O culto moderno pelos esportes e dietas foi longe demais, de acordo com uma psicoterapeuta
Em suma, um transtorno alimentar é um problema que aparece em um contexto de distúrbios psicológicos. A verdade é que muitas pessoas acreditam que uma relação complicada com a comida aparece apenas em pessoas de caráter fraco ou “anormal”. Outra opinião popular é que os transtornos alimentares não têm nada a ver com pessoas que praticam esportes. Ambas estão completamente incorretas.
Primeiro, um transtorno alimentar não tem nada a ver com comida, mas com ansiedade e aversão pelo próprio corpo. Se você é uma pessoa ansiosa ou sente aversão ao olhar para seu próprio corpo, já está na hora de averiguar o que está acontecendo.
O Incrível.club conversou com a psicoterapeuta Anna Zubova, que nos explicou por que devemos refletir sobre esse assunto. Leia até o final deste post interessante, que é essencial para entender melhor as reações de sua mente e até mesmo ajudar outras pessoas.
As causas são geralmente invisíveis e “inocentes”
1. A genética
Embora os especialistas não concordem um com o outro na porcentagem exata, eles acreditam que exista uma forte relação entre a herança genética e o desenvolvimento desse distúrbio. Por exemplo, a professora Tracey Wade, da Universidade Flinders, concluiu que os genes determinam em 50% a probabilidade de desenvolver um distúrbio alimentar e depressão.
2. A família
- Você já ouviu seus parentes fazerem comentários relacionados a peso, biotipo ou hábitos alimentares desde a infância? São as chamadas erroneamente de “piadas afetuosas”, do tipo “minha elefantinha!” ou “meu gordinho”, até a cruel crítica “quem vai amar e querer namorar uma pessoa tão gorda?”. Se você é pai e percebeu que fala com seu filho dessa maneira, é importante que abandone esse hábito o mais rápido possível. Até mesmo se acreditar que “fala isso com amor e não de uma forma ofensiva” e achar que a criança também entende dessa maneira.

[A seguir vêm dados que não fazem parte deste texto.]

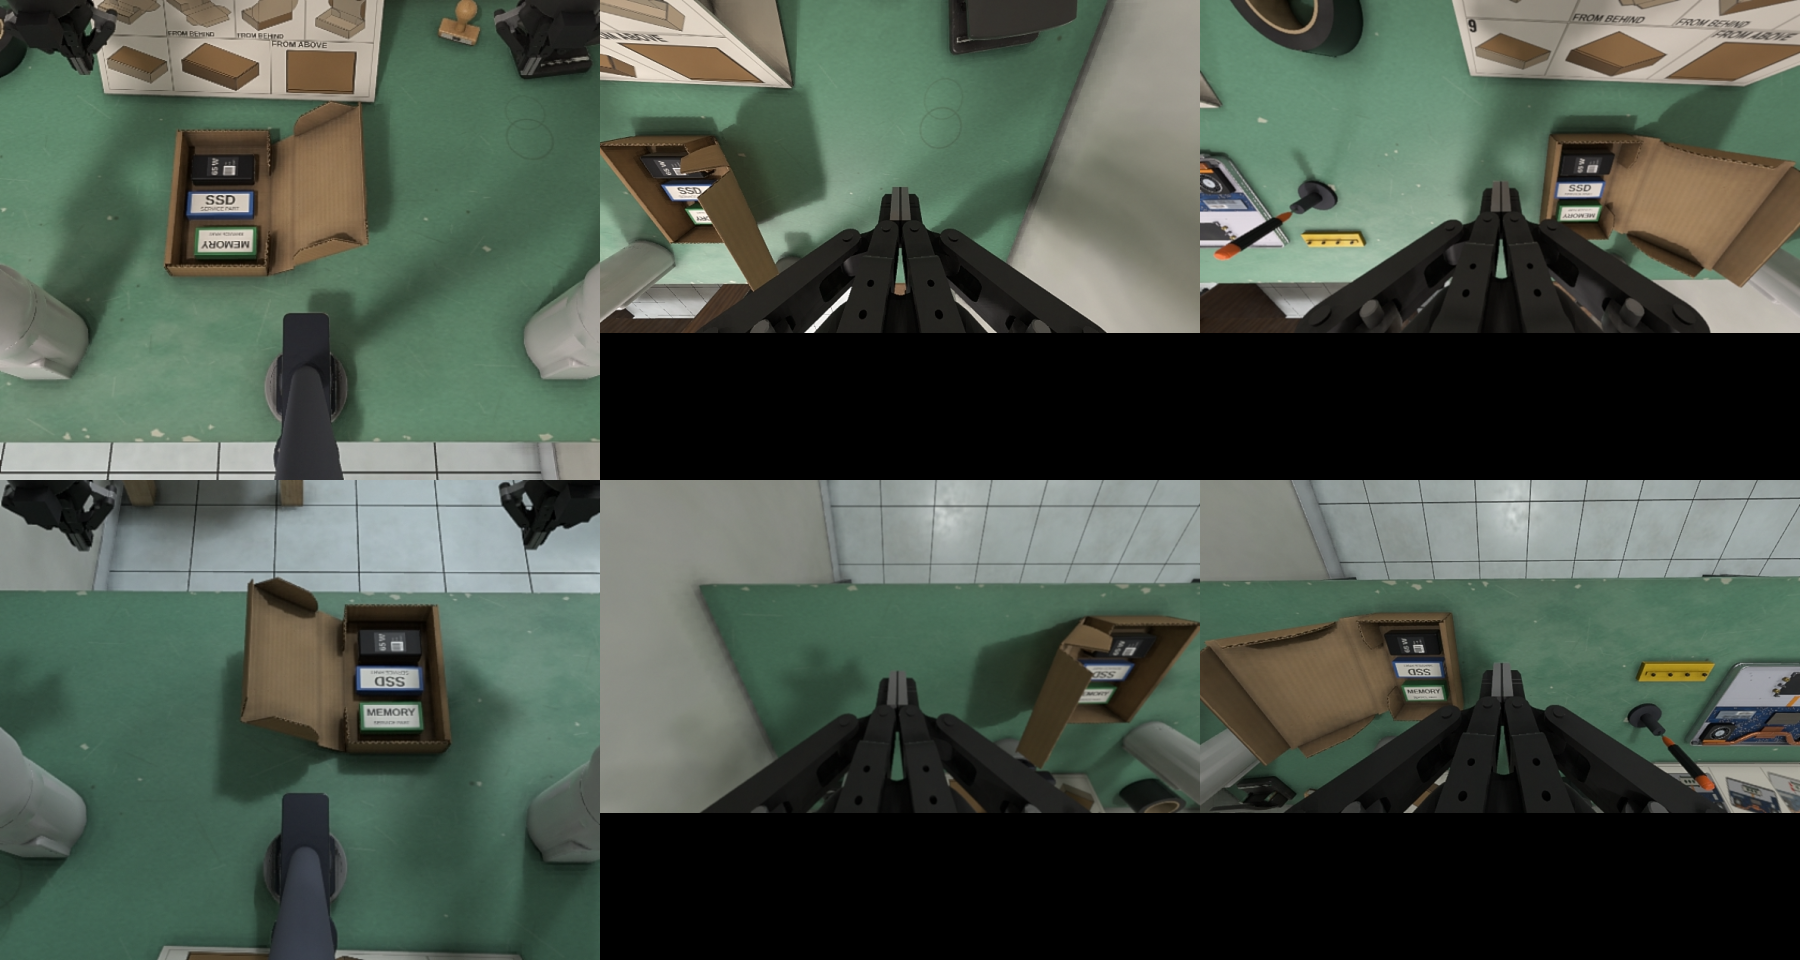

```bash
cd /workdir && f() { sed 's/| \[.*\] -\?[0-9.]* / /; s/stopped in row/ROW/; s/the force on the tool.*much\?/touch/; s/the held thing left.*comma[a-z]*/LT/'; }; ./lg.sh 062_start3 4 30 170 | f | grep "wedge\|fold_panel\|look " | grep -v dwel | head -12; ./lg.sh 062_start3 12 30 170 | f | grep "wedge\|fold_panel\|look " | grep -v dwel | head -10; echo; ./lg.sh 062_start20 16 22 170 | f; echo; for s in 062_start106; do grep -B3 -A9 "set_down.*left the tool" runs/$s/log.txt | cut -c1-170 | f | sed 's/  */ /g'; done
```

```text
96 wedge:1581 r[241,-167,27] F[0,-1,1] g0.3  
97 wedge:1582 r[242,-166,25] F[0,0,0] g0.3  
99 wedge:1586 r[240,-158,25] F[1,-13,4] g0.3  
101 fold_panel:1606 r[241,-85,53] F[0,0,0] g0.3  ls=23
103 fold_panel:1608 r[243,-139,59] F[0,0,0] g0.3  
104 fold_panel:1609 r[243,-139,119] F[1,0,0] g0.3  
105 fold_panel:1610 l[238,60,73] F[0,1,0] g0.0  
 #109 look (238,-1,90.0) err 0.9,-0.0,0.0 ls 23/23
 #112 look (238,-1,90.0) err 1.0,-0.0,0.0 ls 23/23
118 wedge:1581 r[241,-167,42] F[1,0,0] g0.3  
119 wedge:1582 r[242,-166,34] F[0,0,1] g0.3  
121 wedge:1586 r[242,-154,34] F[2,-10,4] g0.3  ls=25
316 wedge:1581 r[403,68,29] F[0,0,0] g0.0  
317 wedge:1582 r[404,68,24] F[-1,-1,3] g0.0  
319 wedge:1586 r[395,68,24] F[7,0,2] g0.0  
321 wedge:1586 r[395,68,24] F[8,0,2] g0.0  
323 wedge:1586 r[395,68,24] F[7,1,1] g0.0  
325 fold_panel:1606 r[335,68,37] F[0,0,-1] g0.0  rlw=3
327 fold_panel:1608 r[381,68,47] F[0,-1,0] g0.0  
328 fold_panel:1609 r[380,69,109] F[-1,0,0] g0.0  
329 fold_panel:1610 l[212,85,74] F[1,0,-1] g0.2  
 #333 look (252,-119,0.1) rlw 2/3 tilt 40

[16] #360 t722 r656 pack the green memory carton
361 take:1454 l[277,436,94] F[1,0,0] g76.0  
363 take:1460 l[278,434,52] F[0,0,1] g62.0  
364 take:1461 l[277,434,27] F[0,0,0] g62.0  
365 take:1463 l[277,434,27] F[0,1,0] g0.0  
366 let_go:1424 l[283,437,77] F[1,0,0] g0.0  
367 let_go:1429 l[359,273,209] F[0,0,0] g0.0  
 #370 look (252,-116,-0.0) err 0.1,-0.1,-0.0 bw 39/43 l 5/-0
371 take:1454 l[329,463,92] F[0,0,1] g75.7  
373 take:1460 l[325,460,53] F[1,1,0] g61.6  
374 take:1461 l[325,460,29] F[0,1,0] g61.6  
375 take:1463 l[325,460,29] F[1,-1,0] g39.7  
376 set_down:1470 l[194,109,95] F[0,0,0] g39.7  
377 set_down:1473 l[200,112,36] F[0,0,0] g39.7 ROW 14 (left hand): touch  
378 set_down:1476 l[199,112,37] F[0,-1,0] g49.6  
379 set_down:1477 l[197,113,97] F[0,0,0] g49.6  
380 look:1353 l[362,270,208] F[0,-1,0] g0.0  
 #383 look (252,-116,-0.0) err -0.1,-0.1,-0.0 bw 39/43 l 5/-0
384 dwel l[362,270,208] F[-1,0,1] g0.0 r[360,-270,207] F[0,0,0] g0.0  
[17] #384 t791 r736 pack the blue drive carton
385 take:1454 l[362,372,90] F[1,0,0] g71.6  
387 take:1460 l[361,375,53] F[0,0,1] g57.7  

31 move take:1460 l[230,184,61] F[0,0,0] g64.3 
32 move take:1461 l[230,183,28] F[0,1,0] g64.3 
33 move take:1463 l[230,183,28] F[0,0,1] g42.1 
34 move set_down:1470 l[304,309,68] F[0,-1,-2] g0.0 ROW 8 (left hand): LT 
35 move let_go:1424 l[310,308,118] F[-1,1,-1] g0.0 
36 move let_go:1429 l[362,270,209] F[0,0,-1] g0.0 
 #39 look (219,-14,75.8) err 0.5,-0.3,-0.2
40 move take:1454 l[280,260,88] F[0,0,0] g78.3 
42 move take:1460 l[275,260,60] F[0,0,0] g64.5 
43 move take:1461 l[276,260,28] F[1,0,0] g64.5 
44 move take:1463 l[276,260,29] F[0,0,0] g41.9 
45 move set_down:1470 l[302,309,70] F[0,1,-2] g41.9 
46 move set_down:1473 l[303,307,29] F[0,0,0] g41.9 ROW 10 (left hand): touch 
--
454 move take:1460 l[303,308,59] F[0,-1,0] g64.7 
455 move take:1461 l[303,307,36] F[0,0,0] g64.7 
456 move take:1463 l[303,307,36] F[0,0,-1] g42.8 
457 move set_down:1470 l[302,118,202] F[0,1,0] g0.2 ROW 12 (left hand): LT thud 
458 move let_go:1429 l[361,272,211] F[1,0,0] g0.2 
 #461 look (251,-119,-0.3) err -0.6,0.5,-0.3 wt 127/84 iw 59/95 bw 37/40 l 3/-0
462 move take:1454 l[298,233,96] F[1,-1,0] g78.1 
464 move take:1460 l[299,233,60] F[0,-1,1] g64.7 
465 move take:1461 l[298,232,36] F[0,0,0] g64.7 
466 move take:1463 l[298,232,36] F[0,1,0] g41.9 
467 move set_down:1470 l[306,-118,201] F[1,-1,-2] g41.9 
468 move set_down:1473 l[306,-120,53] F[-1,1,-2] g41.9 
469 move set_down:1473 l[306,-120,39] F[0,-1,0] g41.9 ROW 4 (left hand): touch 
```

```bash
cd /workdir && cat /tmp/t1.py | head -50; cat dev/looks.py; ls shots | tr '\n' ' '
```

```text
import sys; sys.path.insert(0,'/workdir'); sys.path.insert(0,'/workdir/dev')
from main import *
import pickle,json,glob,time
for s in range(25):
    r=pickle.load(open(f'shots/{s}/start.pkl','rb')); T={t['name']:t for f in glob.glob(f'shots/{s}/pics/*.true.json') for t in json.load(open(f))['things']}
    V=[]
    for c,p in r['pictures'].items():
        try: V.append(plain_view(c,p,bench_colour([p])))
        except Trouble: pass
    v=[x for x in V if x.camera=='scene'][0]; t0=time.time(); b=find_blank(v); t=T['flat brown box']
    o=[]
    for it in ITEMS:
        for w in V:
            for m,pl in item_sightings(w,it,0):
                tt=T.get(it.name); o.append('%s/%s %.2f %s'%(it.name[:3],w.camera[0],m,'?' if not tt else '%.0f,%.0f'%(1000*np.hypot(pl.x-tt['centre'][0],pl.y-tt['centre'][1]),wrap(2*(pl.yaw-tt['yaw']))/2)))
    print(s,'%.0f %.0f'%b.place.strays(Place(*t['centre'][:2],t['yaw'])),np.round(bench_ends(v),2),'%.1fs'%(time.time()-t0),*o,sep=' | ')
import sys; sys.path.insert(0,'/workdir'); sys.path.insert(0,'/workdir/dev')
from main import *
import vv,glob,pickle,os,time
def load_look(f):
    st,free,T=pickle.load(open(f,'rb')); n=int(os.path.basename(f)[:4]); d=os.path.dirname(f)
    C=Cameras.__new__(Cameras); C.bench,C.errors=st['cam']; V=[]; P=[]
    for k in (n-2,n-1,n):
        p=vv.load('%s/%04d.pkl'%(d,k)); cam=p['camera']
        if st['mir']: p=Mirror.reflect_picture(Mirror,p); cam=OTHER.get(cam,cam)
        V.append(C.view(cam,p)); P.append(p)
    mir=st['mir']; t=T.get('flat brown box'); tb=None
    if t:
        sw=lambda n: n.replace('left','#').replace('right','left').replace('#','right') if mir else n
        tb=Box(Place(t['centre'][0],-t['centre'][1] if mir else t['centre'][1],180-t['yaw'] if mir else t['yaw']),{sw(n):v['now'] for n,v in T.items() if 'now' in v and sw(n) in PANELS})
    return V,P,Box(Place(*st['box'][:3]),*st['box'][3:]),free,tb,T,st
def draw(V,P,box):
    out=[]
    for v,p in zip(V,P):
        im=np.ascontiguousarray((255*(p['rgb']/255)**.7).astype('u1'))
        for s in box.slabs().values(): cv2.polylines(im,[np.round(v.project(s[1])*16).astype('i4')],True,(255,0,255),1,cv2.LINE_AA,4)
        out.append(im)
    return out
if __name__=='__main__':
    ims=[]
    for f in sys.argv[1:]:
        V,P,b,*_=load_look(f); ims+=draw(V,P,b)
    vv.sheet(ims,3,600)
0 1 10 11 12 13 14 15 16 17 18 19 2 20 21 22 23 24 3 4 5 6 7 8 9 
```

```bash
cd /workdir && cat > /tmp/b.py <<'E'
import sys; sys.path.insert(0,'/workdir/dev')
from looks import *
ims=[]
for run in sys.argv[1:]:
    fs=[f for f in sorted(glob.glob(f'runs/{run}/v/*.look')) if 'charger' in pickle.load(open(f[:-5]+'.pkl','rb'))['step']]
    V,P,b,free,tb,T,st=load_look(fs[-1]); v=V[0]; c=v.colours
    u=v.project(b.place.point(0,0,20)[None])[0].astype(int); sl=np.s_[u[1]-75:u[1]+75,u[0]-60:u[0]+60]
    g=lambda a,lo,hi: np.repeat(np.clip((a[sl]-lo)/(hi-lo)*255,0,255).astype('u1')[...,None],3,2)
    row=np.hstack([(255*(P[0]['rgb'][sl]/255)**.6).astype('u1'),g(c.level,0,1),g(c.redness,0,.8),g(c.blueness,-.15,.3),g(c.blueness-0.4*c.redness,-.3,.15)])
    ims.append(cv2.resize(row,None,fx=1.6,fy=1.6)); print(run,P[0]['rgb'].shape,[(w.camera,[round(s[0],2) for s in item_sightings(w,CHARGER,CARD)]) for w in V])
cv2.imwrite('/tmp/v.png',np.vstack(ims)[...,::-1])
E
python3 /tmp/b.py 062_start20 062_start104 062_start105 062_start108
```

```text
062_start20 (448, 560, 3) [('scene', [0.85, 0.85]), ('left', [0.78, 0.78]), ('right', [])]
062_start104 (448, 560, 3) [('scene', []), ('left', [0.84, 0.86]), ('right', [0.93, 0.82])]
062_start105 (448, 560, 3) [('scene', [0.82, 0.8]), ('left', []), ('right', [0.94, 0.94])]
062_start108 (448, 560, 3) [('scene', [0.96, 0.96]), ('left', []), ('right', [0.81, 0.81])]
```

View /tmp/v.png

- Existem outras formas comprovadas de criar uma relação doentia com a comida: controle, punição ou incentivo em relação ao seu abuso: “Se você tirar uma nota boa na prova, iremos a uma pizzaria”, “se você chegar atrasado, não comerá a sobremesa”. Mais tarde, para os adultos que cresceram nestas condições, a comida deixa de ser um alimento e se torna uma sobreposição de emoções. É a partir disso que surge a incapacidade de controlar o hábito de comer demais sob estresse, por exemplo.
3. O mundo em que vivemos
Atualmente, não temos a mínima chance de escapar da propaganda dos biotipos ideais e da obsessão por exercícios e pela boa forma física. A cultura pela dieta não permite que as pessoas relaxem, beneficiando-se do nosso eterno descontentamento com nossa própria imagem. Nem todos os que seguem essas tendências têm distúrbios alimentares, mas as dietas se tornam um gatilho para que isso aconteça. Sendo assim, estima-se que um quarto das pessoas podem desenvolver alguns problemas em relação à comida.
4. As características individuais
Esta lista inclui as patologias congênitas do sistema nervoso e as características do trato gastrointestinal e do sistema endócrino. Embora seja verdade que esses tipos de desvios sejam raros.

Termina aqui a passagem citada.